Another reality is that I’m most likely not the enigma I believe myself to be. Having children means you’ve got people to detail, in the most unflattering way possible, each of your habits, quirks of speech, how you laugh, how you answer or say good-bye on the phone, etc. Also to enumerate how many times you’ve told a particular story about your days in band.

So please, show this to the police when my lifeless body is discovered in one of the above scenarios. Contact my office, where I’ve got a current approved photo on file that can be given to the media.

This is totally true. I don’t want unflattering Facebook photos to be splashed all over the newspapers (are too still newspapers!) and the Action News.

What? I like to plan ahead.

Living in a dream world

Due to a weird perfect storm consisting of a searing sinus headache, an affinity for horror stories and serial killers, and being asleep, I produced a doozy of a nightmare in the wee hours of this morning which has set me off on an embarrassing journey through my subconscious.

Dreams are, of course, the whole product of our imagination, and sometimes I like to think that they’re some sort of release valve which permit us to flush and /or deal with junk knocking around in our brains causing problems.

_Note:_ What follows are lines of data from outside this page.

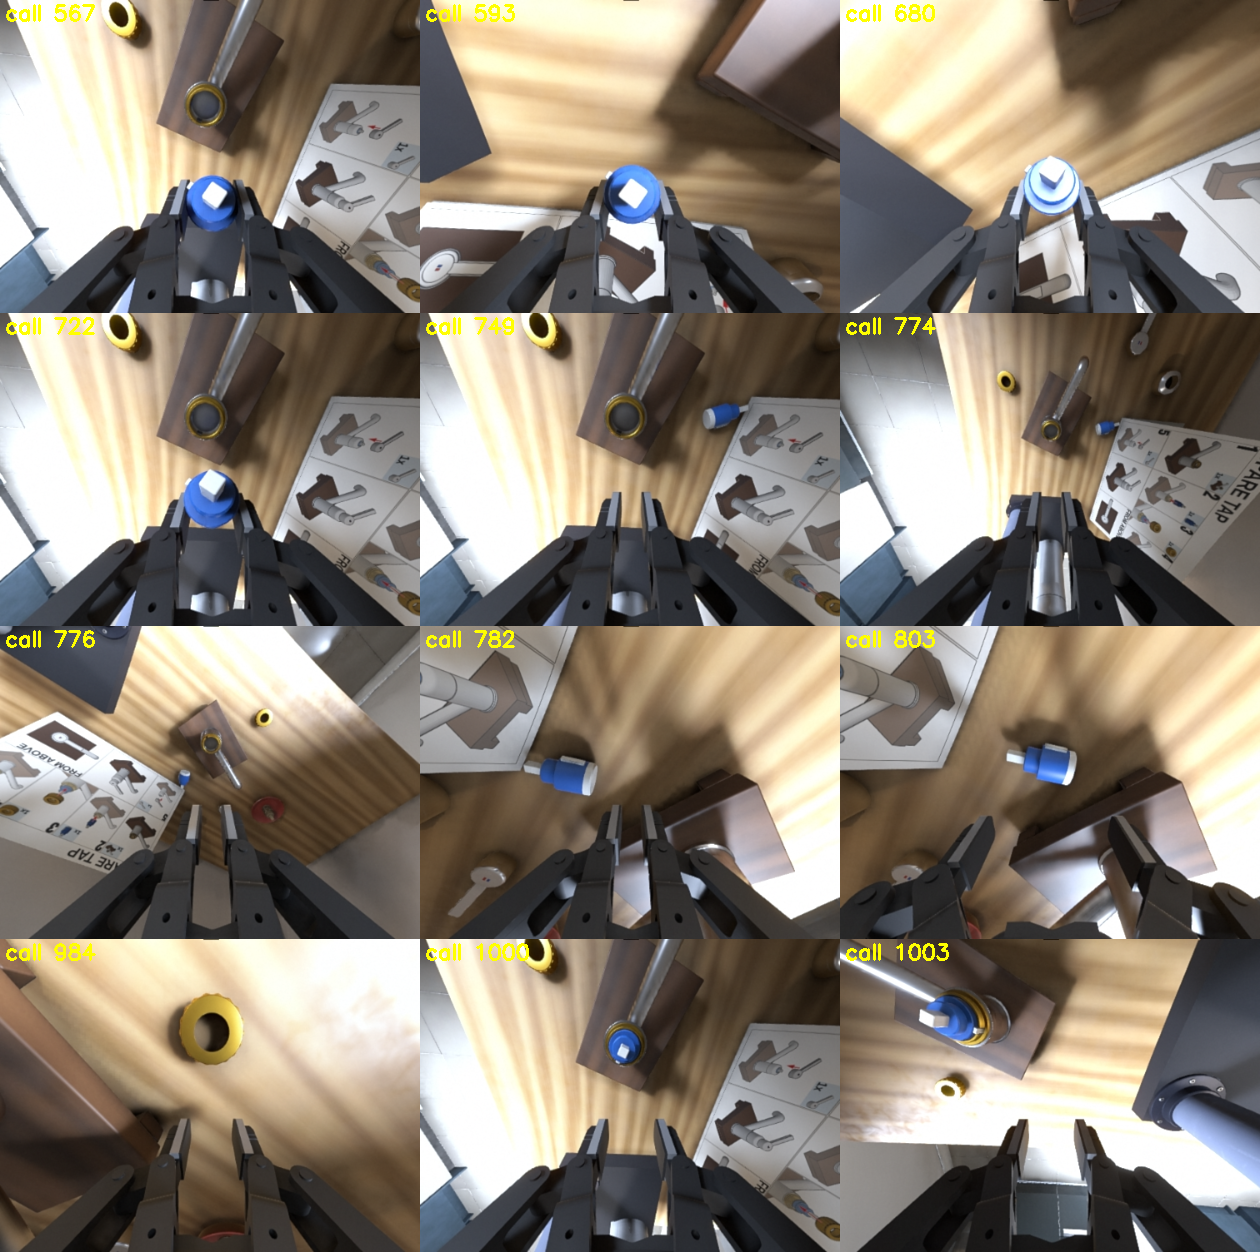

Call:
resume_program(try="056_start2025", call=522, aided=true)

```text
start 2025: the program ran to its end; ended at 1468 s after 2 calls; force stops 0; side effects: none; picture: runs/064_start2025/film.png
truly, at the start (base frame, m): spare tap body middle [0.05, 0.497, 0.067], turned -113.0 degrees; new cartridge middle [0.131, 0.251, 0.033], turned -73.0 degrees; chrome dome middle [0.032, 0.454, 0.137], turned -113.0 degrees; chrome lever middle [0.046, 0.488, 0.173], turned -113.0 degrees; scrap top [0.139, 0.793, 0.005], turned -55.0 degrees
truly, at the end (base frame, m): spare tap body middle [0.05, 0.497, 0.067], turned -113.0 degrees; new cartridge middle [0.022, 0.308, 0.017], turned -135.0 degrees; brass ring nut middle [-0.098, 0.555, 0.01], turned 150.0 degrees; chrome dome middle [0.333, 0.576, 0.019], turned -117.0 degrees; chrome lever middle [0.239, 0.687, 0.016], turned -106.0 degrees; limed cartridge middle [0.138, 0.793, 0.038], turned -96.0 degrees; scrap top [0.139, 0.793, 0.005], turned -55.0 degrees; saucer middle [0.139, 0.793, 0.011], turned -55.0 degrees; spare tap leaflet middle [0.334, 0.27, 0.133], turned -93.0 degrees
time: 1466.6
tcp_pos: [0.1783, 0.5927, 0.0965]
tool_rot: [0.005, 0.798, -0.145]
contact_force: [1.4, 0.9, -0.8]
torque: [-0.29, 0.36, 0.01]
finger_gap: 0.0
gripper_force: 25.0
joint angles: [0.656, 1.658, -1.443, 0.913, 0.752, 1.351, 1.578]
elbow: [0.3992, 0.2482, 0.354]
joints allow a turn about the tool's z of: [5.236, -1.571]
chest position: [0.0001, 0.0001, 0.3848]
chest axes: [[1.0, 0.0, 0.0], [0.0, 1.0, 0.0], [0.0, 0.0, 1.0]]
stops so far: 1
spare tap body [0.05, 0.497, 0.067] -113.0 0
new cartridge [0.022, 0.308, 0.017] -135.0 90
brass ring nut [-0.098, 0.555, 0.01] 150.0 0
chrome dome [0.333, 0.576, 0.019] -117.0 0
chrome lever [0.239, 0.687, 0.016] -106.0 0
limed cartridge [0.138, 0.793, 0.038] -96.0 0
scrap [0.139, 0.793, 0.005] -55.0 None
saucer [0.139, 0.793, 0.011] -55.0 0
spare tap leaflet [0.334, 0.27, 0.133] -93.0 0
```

Other times I worry that despite my outward efforts at creativity, my mind is actually a dull place where packing suitcases, brushing my teeth and purchasing sturdy totes represents the pinnacle of all ambition.

Where are my dragons?

Of course, there are few things more boring than listening to someone else’s dreams, but hear me out. Dreams are like the Holodeck. You ought to be able to program a fantastic journey, gather your best best friends and loved ones and go live at the beach and telecommute to work — or perhaps become Targaryen and ascend to the status of Mother of Dragons.

Is this what I do? No. I watch Criminal Minds before going to bed and promptly get kidnapped by the world’s most defeatable serial killer. He wore a skirt, no doubt a Silence of the Lambs-influenced bit of detailing.

What happened was, I was held hostage in a hotel room, along with a little boy from Venezuela, from whom I learned to speak shockingly fluent Spanish. I remember saying “Caracas” quite a bit, no doubt related to of one of the questions on last night’s Jeopardy.

After a while, I  got hold of a cell phone and called for help from a small army of people I grew up with, who promptly arrived from the four corners of the country where they all now reside. I flung open the door and immediately jumped into the arms of the one most capable of serving as a landing pad, and exclaimed, “the calvary is here!”

Then I had to pack.

At some point I realized that I was in fact dreaming and my head was killing me. About this time my husband woke up, which awakened me, and I was mercifully delivered from packing up the entire contents of a hotel room, fixing my hair, and applying makeup. Bored, the calvary had left and I was forced to haul my large suitcase down the concrete stairwell all by myself.

From where I’m sitting, the day can only get better.